Thursday, September 15, 2011
Monday, May 2, 2011
Monday, April 11, 2011
Today....I can't believe Saraiah is 15 months old. I felt I needed to write down all the "amazing things" GOD has done in her and through her. In the worlds eyes, our circumstances seem grim. But....praise my Lord Jesus Christ that Because I am HIS adopted heir, and I cry "Abba Father"....... my circumstances are not grim b/c they are reaping a harvest of righteousness. All this is to glorify him. Thats all I want. To glorify him, in whatever way he needs to do that....I'm his. I am not sure I have shared this with that many people, but prior to the birth of Saraiah, I was laying on my bed....crying. I was feeling empty, like God had turned his ear to me. I felt lukewarm, full of mundane tasks. I remember crying out to him, and telling him that all I wanted was the opportunity to tell others about HIM. NO matter what he had to do. I was broken. A few days later Saraiah was born. I can't tell you how many times I have been given the opportunity to share HIM with others. But, what is most amazing and a little nuts is that I didn't need to say a thing. Saraiah's life would speak, regardless of my words. She can't smile, she can't talk, she is sick a lot, and most of the time just wants to be held......The thought of all this brings me to a verse in 1 Corinthians. "Brothers, think of what you were when you were called. Not many of you were wise by human standards, not many were influential, not many were of noble birth. But, God chose the foolish things of this world to shame the wise, God chose the WEAK things of this world to shame the strong. He chose the lowly things of this world, and the despised things-and the things that are not -to nullify the things that are, so that no one may boast before him. God chose Saraiah-the weak-to carry his message. AWESOME!

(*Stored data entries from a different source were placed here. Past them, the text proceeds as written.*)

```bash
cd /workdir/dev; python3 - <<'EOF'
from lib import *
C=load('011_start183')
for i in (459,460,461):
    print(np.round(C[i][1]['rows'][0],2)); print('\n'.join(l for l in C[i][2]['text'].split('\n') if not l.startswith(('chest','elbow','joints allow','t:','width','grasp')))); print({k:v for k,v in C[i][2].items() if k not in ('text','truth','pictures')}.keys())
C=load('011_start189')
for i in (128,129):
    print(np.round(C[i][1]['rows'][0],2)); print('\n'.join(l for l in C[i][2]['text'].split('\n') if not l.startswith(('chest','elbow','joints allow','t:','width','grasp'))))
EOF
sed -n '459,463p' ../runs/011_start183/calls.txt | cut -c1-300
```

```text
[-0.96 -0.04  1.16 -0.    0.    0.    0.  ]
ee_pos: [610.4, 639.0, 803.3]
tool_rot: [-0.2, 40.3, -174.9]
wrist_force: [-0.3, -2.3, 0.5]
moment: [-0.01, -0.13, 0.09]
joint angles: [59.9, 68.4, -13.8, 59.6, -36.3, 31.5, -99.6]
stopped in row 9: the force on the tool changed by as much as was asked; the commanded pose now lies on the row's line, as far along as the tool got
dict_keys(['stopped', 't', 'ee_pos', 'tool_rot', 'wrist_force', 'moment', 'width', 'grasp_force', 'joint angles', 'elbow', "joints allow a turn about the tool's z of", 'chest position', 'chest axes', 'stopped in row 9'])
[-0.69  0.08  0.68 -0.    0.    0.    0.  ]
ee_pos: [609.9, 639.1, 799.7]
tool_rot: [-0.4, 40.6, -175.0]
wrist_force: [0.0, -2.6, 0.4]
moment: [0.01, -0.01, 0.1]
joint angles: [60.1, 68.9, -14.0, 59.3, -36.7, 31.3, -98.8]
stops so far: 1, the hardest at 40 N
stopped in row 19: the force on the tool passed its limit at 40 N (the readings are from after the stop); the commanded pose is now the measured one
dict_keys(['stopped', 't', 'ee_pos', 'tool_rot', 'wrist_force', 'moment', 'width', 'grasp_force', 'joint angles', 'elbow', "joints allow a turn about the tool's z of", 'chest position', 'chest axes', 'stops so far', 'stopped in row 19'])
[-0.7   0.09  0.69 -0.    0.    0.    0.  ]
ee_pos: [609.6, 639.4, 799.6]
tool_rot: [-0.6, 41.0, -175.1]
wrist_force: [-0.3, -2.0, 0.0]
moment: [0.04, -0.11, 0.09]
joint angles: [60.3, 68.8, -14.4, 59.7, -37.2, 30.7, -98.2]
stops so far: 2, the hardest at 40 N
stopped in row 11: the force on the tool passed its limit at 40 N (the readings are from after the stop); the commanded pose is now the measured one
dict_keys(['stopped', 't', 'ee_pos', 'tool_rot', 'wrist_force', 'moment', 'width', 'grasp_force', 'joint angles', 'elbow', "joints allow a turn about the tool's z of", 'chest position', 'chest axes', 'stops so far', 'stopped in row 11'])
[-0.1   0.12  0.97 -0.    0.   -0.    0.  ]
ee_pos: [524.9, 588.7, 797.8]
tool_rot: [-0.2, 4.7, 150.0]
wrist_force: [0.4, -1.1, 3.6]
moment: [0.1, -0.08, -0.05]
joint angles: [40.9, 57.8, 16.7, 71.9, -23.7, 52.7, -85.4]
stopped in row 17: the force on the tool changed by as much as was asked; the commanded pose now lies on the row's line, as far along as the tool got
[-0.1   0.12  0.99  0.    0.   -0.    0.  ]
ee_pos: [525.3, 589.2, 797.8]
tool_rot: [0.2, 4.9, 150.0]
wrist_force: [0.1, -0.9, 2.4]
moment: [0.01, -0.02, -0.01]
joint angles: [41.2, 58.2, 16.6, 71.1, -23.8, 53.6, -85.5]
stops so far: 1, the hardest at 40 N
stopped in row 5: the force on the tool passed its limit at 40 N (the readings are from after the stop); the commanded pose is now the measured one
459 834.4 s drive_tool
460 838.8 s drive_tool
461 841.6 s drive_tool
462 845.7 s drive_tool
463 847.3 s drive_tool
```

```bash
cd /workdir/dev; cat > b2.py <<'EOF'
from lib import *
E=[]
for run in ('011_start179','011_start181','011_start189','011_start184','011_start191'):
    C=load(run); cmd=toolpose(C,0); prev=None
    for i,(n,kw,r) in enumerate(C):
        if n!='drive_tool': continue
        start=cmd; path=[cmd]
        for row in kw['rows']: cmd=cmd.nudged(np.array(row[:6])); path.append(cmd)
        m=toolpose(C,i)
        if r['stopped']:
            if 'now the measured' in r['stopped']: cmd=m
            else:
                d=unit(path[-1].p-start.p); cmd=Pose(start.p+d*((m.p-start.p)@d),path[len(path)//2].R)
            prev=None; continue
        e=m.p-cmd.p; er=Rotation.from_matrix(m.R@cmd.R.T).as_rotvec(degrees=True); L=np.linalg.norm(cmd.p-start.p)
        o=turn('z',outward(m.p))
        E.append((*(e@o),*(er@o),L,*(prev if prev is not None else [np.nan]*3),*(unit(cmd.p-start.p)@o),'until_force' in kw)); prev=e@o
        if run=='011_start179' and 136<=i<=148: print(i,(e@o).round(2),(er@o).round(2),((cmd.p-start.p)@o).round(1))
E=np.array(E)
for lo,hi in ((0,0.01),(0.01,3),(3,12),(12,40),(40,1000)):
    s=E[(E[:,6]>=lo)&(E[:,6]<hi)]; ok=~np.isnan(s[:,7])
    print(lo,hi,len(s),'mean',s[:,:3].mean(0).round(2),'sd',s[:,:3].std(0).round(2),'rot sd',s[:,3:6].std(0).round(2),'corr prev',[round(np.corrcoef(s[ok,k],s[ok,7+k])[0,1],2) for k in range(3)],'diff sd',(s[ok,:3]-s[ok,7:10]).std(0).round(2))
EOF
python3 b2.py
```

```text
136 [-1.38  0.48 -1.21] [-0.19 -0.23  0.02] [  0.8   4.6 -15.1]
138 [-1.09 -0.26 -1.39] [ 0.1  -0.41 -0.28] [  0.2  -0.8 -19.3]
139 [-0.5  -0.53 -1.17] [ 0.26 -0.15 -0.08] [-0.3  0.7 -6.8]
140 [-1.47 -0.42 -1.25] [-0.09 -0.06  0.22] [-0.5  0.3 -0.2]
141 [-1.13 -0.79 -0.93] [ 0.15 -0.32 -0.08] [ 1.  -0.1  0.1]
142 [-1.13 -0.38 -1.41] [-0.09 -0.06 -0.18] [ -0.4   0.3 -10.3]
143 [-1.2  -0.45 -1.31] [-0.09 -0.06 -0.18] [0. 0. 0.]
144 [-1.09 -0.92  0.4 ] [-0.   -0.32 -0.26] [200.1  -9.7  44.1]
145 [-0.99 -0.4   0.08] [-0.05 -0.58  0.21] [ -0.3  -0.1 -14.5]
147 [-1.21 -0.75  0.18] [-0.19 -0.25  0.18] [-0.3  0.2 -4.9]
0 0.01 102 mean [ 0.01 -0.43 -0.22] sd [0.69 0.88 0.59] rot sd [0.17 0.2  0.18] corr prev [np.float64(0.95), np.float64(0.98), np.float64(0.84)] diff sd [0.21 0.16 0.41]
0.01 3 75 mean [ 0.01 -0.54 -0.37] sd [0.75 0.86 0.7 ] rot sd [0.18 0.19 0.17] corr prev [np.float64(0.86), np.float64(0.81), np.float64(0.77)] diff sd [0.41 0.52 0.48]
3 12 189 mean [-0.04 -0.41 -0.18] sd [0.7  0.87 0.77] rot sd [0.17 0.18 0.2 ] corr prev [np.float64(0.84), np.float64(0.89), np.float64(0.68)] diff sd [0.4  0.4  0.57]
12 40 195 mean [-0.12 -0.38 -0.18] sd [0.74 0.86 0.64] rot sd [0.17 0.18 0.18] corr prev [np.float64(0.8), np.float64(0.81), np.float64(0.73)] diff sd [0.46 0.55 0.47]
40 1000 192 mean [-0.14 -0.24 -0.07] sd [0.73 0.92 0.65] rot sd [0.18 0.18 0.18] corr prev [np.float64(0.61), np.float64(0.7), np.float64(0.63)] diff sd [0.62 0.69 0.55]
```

I haven't written in awhile, and part of that is b/c I process out loud, and sometimes our thoughts processed out loud for everyone to read, can be humbling. I also didn't feel that I had gotten to a place of victory. It wasn't until most recently that I feel set free. Set free to share more, set free to be me, and to be in a place of complete contentment in these circumstances. I wonder why it took 15 months :) But....God had all this in mind. HE chose to keep her here. To heal her beyond what was possible. It all seems a bit surreal, to have her here still! It doesn't mean it isn't hard, but God has given me the strength and the ability to not "survive" but "thrive".
The first thing that God has redeemed through Saraiah is...reconciliation w/ family. IN more than 1 relationship Saraiah opened the door to conversation and forgiveness between family members. Death puts everything into perspective. Our time here is short, and we were made for another place. We are foreigners here.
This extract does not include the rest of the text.